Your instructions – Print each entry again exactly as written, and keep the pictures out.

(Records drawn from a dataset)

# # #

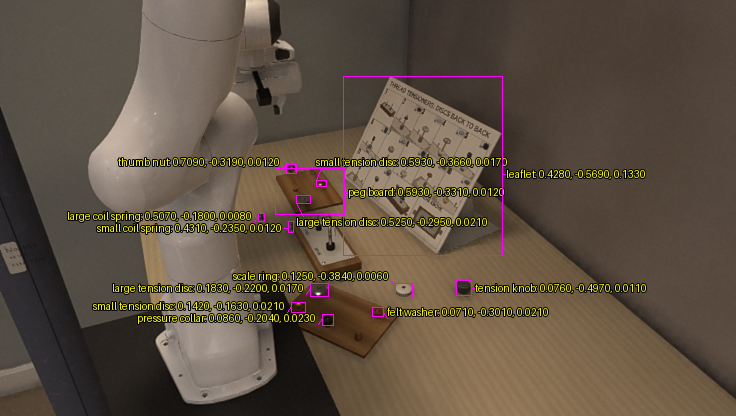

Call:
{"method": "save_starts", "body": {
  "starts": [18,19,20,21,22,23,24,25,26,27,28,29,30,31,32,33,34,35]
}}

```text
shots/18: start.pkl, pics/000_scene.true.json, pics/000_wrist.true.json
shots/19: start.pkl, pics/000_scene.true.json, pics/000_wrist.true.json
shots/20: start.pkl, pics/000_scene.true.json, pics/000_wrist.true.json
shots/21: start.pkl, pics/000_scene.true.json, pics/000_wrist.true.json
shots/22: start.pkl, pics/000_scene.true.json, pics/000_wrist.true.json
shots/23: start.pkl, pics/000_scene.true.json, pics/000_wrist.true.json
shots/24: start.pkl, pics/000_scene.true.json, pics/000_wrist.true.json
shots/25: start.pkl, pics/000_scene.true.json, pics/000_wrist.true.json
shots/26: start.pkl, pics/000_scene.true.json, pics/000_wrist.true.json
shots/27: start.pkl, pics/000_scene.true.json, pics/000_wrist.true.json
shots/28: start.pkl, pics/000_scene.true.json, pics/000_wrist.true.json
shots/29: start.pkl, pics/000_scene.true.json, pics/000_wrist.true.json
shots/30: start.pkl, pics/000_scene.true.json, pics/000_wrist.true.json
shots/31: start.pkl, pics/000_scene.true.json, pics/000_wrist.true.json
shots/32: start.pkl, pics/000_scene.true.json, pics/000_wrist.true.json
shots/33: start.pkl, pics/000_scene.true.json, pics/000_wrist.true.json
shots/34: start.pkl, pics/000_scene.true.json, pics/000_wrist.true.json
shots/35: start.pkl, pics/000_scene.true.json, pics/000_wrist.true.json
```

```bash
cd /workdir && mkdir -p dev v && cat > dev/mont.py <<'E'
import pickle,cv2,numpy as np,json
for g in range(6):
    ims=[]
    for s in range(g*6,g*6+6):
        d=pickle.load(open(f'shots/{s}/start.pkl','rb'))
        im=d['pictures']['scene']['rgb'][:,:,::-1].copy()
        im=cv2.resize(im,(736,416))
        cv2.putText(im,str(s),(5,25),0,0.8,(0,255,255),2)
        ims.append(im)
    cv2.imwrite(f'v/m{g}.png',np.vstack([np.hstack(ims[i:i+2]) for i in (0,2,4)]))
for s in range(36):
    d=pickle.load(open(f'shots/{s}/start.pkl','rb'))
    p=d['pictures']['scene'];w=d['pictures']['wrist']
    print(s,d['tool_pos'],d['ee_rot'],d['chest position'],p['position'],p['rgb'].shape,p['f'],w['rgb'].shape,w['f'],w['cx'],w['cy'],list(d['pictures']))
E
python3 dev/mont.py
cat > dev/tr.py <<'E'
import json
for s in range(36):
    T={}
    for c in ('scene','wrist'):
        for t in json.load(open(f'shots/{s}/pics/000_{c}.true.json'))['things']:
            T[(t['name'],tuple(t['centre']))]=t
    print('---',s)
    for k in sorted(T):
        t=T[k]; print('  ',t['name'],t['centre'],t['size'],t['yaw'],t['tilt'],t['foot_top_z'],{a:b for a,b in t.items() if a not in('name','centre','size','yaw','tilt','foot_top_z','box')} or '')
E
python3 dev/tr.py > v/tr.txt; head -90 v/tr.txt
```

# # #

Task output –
Call:
{"method": "save_starts", "body": {
  "starts": [18,19,20,21,22,23,24,25,26,27,28,29,30,31,32,33,34,35]
}}

```text
shots/18: start.pkl, pics/000_scene.true.json, pics/000_wrist.true.json
shots/19: start.pkl, pics/000_scene.true.json, pics/000_wrist.true.json
shots/20: start.pkl, pics/000_scene.true.json, pics/000_wrist.true.json
shots/21: start.pkl, pics/000_scene.true.json, pics/000_wrist.true.json
shots/22: start.pkl, pics/000_scene.true.json, pics/000_wrist.true.json
shots/23: start.pkl, pics/000_scene.true.json, pics/000_wrist.true.json
shots/24: start.pkl, pics/000_scene.true.json, pics/000_wrist.true.json
shots/25: start.pkl, pics/000_scene.true.json, pics/000_wrist.true.json
shots/26: start.pkl, pics/000_scene.true.json, pics/000_wrist.true.json
shots/27: start.pkl, pics/000_scene.true.json, pics/000_wrist.true.json
shots/28: start.pkl, pics/000_scene.true.json, pics/000_wrist.true.json
shots/29: start.pkl, pics/000_scene.true.json, pics/000_wrist.true.json
shots/30: start.pkl, pics/000_scene.true.json, pics/000_wrist.true.json
shots/31: start.pkl, pics/000_scene.true.json, pics/000_wrist.true.json
shots/32: start.pkl, pics/000_scene.true.json, pics/000_wrist.true.json
shots/33: start.pkl, pics/000_scene.true.json, pics/000_wrist.true.json
shots/34: start.pkl, pics/000_scene.true.json, pics/000_wrist.true.json
shots/35: start.pkl, pics/000_scene.true.json, pics/000_wrist.true.json
```

```bash
cd /workdir && mkdir -p dev v && cat > dev/mont.py <<'E'
import pickle,cv2,numpy as np,json
for g in range(6):
    ims=[]
    for s in range(g*6,g*6+6):
        d=pickle.load(open(f'shots/{s}/start.pkl','rb'))
        im=d['pictures']['scene']['rgb'][:,:,::-1].copy()
        im=cv2.resize(im,(736,416))
        cv2.putText(im,str(s),(5,25),0,0.8,(0,255,255),2)
        ims.append(im)
    cv2.imwrite(f'v/m{g}.png',np.vstack([np.hstack(ims[i:i+2]) for i in (0,2,4)]))
for s in range(36):
    d=pickle.load(open(f'shots/{s}/start.pkl','rb'))
    p=d['pictures']['scene'];w=d['pictures']['wrist']
    print(s,d['tool_pos'],d['ee_rot'],d['chest position'],p['position'],p['rgb'].shape,p['f'],w['rgb'].shape,w['f'],w['cx'],w['cy'],list(d['pictures']))
E
python3 dev/mont.py
cat > dev/tr.py <<'E'
import json
for s in range(36):
    T={}
    for c in ('scene','wrist'):
        for t in json.load(open(f'shots/{s}/pics/000_{c}.true.json'))['things']:
            T[(t['name'],tuple(t['centre']))]=t
    print('---',s)
    for k in sorted(T):
        t=T[k]; print('  ',t['name'],t['centre'],t['size'],t['yaw'],t['tilt'],t['foot_top_z'],{a:b for a,b in t.items() if a not in('name','centre','size','yaw','tilt','foot_top_z','box')} or '')
E
python3 dev/tr.py > v/tr.txt; head -90 v/tr.txt
```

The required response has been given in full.